Review: TV On The Radio

 Brooklyn’s finest experimental art-rockers TV On The Radio have always seen more critical acclaim than commercial recognition – their genre-skipping, heavily atmospheric post-rock gets all to easily pigeonholed as “critic rock” for its apparent cerebral ambition and left-field quirkiness.

Artist TV On The Radio I
Title Dear Science
Label 4AD
Myspace www.myspace.com/tvotr

Brooklyn’s finest experimental art-rockers TV On The Radio have always seen more critical acclaim than commercial recognition – their genre-skipping, heavily atmospheric post-rock gets all to easily pigeonholed as “critic rock” for its apparent cerebral ambition and left-field quirkiness. That would be unfair: if furiously inventive, they’re really anything but self-indulgent, and always amid the clouds of dirty, industrial electro or off-kilter Arcade Fire-instrumentation, there’s solid-gold pop clarity at heart. Their latest, Dear Science, has brought that sleeker pop sensibility further to the fore, with still as great a sense of purpose as ever, to stupidly good effect.

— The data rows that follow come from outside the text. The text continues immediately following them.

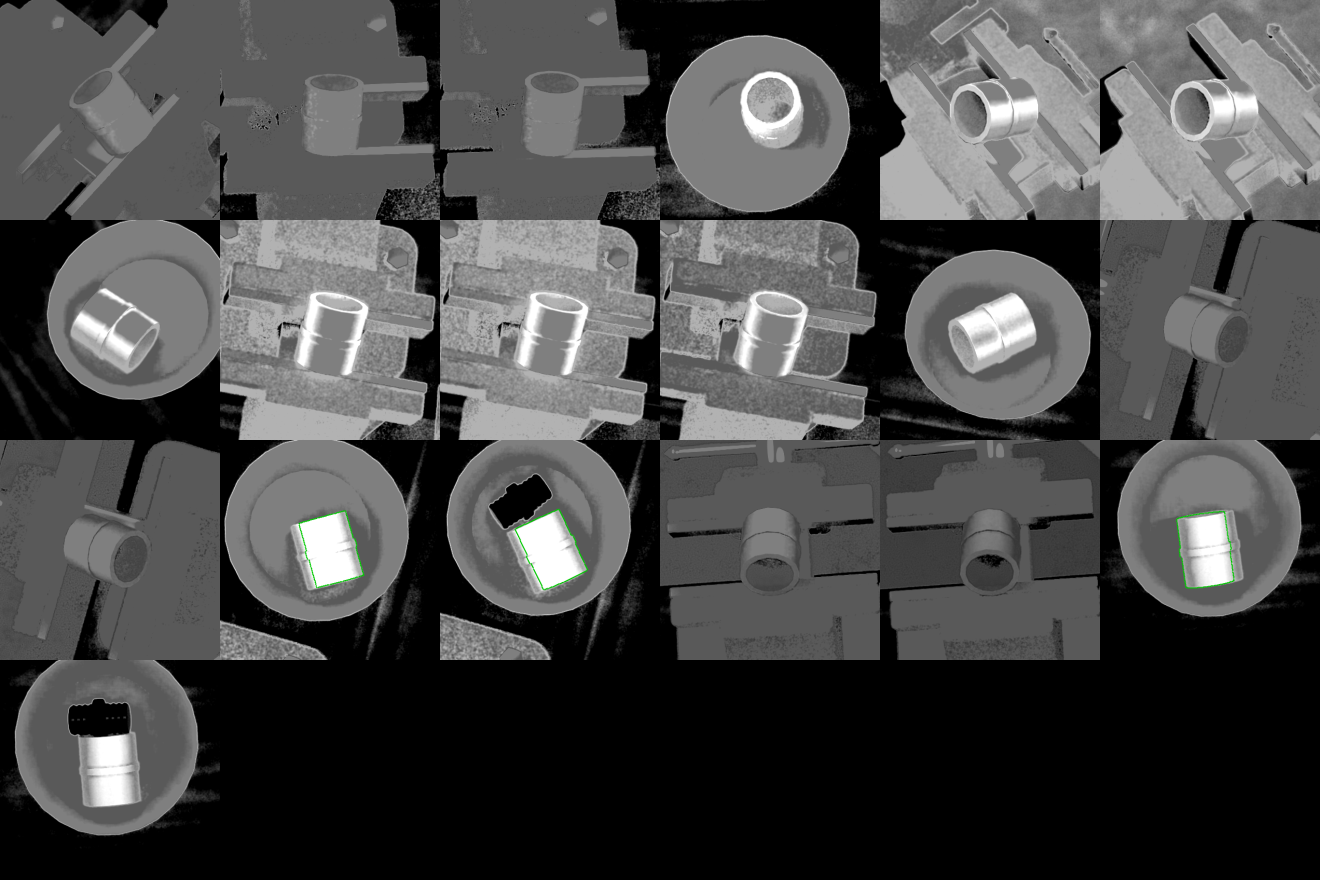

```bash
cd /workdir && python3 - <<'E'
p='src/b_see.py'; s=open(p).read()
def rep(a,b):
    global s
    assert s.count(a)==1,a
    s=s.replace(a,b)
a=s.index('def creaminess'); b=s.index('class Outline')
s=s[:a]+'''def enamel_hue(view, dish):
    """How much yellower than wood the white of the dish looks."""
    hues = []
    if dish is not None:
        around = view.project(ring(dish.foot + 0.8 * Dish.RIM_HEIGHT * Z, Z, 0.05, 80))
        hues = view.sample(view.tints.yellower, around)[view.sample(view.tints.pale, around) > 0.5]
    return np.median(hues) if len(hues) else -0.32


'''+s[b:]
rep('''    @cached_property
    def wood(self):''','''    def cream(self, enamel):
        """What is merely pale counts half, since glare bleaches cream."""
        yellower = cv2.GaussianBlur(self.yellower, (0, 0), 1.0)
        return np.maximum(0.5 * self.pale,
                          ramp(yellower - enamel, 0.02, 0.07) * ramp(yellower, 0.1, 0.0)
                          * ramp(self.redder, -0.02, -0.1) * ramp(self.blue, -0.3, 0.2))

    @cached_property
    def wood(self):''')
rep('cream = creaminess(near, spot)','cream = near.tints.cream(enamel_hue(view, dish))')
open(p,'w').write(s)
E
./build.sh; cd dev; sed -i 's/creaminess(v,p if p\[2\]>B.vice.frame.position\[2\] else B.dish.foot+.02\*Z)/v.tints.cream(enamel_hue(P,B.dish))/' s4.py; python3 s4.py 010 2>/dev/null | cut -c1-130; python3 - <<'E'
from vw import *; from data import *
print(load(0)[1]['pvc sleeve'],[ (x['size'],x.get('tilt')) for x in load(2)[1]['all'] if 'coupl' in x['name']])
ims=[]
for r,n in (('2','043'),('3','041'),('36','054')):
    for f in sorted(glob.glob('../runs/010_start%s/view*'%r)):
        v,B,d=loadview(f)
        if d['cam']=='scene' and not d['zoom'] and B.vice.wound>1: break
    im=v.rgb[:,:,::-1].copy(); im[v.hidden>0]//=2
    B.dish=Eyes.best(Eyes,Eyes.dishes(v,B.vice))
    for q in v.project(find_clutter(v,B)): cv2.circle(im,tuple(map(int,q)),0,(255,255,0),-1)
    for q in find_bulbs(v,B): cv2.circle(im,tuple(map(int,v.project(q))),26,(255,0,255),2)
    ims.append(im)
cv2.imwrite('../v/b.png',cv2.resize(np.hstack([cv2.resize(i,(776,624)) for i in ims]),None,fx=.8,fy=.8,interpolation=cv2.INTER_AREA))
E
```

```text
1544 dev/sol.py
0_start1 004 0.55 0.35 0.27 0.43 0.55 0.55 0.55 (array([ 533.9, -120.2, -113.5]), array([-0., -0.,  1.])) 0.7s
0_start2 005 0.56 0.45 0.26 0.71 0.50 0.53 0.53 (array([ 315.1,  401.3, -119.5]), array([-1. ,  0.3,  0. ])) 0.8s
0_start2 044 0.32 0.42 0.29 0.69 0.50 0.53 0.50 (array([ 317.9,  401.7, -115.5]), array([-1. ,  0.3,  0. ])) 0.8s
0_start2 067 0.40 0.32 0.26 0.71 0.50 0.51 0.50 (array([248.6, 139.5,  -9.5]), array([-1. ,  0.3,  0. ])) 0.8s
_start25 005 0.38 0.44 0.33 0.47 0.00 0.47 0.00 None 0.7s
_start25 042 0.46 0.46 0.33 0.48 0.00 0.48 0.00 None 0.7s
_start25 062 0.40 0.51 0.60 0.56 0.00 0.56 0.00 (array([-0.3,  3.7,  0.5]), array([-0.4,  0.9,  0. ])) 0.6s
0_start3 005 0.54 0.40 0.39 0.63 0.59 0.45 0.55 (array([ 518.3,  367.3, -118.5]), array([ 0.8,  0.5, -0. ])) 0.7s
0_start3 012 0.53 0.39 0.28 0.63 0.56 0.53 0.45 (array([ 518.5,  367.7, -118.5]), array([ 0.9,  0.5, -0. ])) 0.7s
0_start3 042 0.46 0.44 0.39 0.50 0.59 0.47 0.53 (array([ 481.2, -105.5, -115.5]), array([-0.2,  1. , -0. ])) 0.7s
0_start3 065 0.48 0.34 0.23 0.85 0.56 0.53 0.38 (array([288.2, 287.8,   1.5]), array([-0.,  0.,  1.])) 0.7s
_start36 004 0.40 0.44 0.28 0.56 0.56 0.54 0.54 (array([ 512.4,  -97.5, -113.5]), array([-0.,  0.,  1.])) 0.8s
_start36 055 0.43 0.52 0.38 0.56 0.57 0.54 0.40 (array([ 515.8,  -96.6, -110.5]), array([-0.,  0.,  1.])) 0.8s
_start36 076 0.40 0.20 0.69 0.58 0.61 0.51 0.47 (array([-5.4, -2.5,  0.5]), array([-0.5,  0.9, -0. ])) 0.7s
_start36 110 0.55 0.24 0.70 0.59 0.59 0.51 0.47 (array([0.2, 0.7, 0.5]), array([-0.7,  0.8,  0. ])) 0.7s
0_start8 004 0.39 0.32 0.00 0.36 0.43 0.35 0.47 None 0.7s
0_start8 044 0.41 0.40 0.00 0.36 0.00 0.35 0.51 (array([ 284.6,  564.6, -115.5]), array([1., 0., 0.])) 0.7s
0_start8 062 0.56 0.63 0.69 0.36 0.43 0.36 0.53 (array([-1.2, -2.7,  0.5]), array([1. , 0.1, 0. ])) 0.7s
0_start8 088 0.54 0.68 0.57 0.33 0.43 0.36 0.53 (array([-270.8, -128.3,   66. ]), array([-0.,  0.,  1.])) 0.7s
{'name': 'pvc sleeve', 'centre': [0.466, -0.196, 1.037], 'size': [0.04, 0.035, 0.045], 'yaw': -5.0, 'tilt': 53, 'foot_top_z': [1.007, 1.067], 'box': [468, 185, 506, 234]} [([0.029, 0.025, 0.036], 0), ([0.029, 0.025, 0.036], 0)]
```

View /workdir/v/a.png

Dear Science doesn’t mark a particularly radical shift for the band, structurally, sonically or lyrically, but there’s a newly found, visceral optimism that seeps through its every pore. Leading single “Golden Age” is one of the friskiest, most danceable outings of their career – if still helplessly doused in five-layers of stony irony; “Family Tree” is a surprisingly deadpan piano balled, the closest they come to earnest, yearning sentimentality. There’s a sense that it’s some sort of ploy, to shrug off all of the labels of darkness and dankness ever attributed to them, but, not ones to mess around, this remains a sober set of songs, each with a real sense of its own purpose. Love and war are pervading themes, delivered with a lighter sound, but by no means a lighter touch.

It’s also perhaps the most political, or politically framed record that we’ve seen from them. As the open-letter title suggests, the band have a gripe with an apparently disillusioned scientific community – one neglecting its collective genius for more trivial endeavour than the world’s more urgent problems. It’s not the sharpest of commentaries, nor one that too obviously affects the record, really, but TVOTR seem to have a thing for asking questions and grinding axes whenever they can – and if it makes them write such bone-crushingly brilliant music, who really cares what spurs them?